On Wed, 20 Oct 2010 08:02:43 am Matthew Nunes wrote:
> I cannot understand the how it claimed the code executed, and
> logically it makes no sense to me. Please explain it to me, as I
> have spent hours trying to get my head around it, as the book(in my
> opinion) did not explain it well. Here it is:
> def factorial(n):
> if n == 0:
> return 1
> else:
> recurse = factorial(n-1)
> result = n * recurse
> return result
To be pedantic, the above code will raise a SyntaxError, because you've
ignored or lost the indentation. Fortunately in this case it's easy to
fix:
def factorial(n):
if n == 0:
return 1
else:
recurse = factorial(n-1)
result = n * recurse
return result
Let's start with an easy example: factorial(0). When Python sees
factorial(0), it does this:
Call factorial with argument 0:
* if n == 0 <-- this is true, so execute the "if" block:
return 1
so the function factorial(0) returns the value 1. All that goes on
behind the scenes. What *we* see is:
>>> factorial(0)
1
That part is easy. Now, the recursive part. What does Python do when you
call factorial(1)?
Call factorial with argument 1:
* if n == 0 <-- this is false, so execute the "else" block:
recurse = factorial(n-1)
Here Python is calling a function. It happens to be the same function,
but Python doesn't care about that, and neither should you.
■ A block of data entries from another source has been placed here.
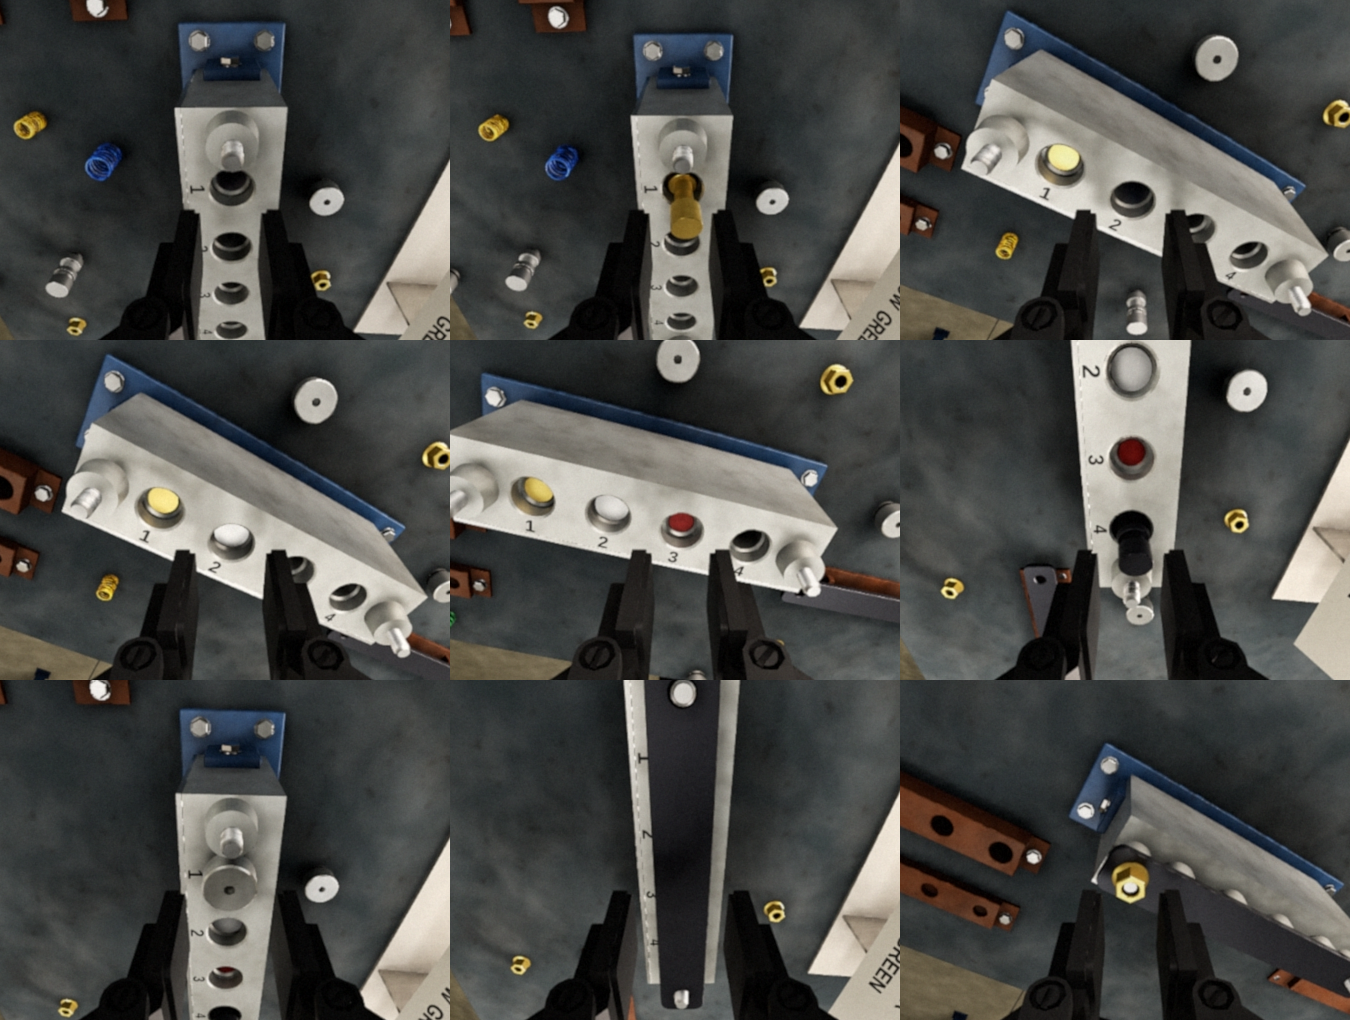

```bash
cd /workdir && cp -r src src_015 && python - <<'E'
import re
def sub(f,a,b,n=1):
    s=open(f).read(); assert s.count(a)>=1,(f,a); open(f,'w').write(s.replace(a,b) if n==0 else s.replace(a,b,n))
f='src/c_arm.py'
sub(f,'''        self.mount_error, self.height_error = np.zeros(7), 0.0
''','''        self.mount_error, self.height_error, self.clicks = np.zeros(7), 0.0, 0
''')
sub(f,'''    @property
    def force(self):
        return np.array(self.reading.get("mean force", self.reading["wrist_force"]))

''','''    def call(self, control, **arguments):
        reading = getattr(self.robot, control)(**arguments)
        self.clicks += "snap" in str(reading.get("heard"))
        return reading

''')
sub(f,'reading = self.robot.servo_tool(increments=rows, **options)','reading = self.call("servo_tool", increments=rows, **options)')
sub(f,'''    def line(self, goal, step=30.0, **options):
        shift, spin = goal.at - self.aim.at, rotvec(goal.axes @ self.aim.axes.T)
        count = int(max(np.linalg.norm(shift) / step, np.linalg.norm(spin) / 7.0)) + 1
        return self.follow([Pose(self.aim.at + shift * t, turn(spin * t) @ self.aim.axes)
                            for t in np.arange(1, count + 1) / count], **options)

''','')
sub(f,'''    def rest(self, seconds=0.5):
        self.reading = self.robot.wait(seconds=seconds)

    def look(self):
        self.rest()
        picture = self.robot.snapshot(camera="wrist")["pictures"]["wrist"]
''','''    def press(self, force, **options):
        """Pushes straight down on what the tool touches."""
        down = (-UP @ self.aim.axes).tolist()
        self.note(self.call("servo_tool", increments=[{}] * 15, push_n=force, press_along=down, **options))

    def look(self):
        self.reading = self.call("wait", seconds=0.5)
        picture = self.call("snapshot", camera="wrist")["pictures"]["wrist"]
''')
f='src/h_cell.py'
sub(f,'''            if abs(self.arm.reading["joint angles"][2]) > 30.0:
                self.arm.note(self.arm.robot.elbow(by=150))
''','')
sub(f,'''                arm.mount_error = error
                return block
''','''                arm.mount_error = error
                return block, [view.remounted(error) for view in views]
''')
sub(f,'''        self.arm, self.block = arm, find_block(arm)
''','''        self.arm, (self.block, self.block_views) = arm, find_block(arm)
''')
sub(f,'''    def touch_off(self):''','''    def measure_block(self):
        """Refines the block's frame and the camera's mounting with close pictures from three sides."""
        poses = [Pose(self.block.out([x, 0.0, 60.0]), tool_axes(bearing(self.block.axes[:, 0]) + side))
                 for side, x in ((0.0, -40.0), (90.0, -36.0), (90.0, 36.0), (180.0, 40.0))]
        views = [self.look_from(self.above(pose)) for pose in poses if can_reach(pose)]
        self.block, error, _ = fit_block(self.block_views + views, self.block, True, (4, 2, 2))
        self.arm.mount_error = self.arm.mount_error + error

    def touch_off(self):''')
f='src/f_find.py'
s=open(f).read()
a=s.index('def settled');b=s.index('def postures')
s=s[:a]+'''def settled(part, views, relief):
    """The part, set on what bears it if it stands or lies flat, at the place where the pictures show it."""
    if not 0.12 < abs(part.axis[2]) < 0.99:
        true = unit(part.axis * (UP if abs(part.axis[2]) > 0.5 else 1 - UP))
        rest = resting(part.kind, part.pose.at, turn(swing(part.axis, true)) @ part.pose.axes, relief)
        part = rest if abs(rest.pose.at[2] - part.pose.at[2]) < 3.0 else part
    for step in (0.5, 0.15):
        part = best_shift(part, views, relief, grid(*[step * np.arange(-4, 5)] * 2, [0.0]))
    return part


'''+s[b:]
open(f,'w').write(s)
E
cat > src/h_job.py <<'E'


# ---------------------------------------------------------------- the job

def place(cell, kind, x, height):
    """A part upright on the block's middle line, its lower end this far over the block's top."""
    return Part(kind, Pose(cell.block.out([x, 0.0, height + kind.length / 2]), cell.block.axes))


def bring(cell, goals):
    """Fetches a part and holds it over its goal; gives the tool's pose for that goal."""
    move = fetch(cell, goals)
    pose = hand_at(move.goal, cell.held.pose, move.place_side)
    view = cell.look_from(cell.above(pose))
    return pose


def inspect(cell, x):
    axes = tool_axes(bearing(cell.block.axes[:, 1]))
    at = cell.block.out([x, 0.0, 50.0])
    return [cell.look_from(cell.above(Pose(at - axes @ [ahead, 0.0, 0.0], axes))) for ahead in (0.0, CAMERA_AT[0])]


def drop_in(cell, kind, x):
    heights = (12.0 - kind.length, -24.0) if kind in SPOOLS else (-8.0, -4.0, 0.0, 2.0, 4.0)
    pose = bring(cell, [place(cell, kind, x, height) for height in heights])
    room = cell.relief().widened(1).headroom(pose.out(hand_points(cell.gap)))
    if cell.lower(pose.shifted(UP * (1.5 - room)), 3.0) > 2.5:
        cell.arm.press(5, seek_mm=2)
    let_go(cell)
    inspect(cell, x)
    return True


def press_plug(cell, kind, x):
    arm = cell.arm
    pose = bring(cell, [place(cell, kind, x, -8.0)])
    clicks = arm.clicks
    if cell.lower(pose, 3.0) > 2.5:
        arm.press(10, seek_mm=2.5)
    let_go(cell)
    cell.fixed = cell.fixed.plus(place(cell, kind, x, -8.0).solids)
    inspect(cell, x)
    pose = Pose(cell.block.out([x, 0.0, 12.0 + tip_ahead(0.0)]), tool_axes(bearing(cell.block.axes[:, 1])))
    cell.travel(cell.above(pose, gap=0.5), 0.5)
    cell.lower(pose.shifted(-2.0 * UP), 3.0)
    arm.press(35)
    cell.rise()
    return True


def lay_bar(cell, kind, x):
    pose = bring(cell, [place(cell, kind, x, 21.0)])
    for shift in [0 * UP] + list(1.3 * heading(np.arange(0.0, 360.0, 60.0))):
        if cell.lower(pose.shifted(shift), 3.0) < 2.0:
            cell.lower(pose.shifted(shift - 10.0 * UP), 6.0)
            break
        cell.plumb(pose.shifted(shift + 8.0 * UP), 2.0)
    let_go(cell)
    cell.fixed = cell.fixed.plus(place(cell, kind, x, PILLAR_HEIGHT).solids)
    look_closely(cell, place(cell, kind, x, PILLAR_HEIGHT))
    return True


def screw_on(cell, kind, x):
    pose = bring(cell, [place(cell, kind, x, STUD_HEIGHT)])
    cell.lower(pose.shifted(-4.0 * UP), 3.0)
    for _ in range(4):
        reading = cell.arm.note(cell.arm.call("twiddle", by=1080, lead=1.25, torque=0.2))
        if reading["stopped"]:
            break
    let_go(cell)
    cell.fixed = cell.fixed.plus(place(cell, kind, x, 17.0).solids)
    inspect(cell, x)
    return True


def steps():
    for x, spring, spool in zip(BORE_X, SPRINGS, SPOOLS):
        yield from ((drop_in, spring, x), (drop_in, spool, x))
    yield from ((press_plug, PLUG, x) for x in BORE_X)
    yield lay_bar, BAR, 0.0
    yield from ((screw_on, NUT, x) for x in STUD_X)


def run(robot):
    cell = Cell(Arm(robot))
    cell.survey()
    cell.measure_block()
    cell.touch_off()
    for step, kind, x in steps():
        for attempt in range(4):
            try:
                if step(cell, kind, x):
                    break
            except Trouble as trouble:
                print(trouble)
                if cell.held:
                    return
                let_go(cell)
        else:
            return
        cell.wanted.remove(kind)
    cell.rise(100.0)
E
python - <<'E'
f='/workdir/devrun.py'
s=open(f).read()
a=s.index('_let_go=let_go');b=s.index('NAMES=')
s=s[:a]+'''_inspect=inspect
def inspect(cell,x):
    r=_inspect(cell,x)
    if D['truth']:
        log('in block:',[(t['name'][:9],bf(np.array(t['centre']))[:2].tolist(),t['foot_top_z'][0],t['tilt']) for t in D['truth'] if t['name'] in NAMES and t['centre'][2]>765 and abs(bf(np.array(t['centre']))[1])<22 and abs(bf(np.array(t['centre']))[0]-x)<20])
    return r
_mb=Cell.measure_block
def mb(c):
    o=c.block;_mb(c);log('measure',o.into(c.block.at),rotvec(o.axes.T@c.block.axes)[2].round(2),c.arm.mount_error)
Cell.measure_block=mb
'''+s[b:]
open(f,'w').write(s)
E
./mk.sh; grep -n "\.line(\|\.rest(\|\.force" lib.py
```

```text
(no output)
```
So Python
simply continues:
Call factorial with argument 1-1 = 0:
Now, we've already seen this above, but Python does the simplest thing
that could work: it calculates the answer from scratch:
if n == 0 <-- this is true, so execute the "if" block:
return 1
Now Python has a value it can assign to recurse, and so it can continue:
recurse = factorial(n-1) = factorial(0) = 1
result = n*recurse = 1*1 = 1
return 1
Wait a second... a couple of lines back, I said n was 1, then I said it
was 0, and now I'm claiming it is 1 again! What gives?
The difference is that each call to factorial() gets its own local
variable, n. When you call factorial(1), Python ends up calling the
function twice: once with n=1, then BEFORE that calculation is
finished, with n=0, then it falls back to the unfinished calculation.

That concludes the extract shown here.